I interviewed Slug first and totally choked.  In my opinion, it was awful.  I have a video of it, and maybe one day I will get up the balls to post it.  My second interview was with Brother Ali, and it was great.  He was candid, nice, cool and forthcoming with me.  I really appreciated it and I will get a video up soon.  My final interview was supposed to be with Eyedea, who I hadn’t seen all day.  His mom was walking around, wearing a shirt that said “Eyedea is dead” (only she’d crossed out “dead” and wrote “alive”), and every time she’d pass me she would say with a smirk, “Michael will be ready to talk to you soon.”  Fine with me.

Eventually this scruffy dude in an orange cowboy shirt came up to me and said, “Alright, let’s do some damage”.  I had seen this dude around all day in the press/VIP area, but I never put two and two together.  It was Eyedea.  He was ready to talk.  What ensued was one of the coolest interview experiences of my life.

A few notes:

1.  The sound is bad because there was a massive stage right behind us.  If you turn it up though, its not so bad.

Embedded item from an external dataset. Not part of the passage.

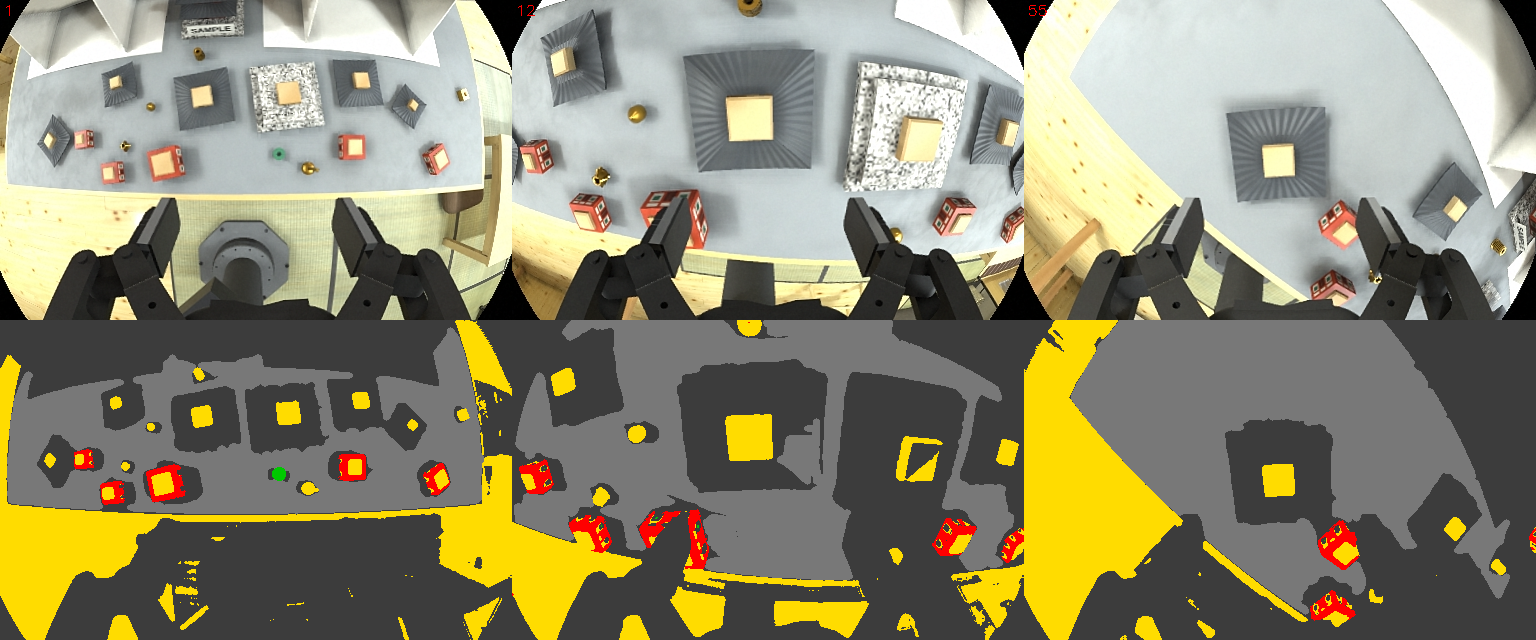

2.  It took me so long to get this together because a) I’m lazy and b) youtube wont let you upload 18 minute long videos so I had to wait until I got an external hard drive so I would have enough space to split it into three parts.

3.  I sound like an idiot.  Listen to him, not me.

4.  That maniacal laugh you hear every once in awhile is Joey, holding the camera.  His laugh rules and so does he.


Part 1


Part 2


Part 3..until the tape ran out

That’s it…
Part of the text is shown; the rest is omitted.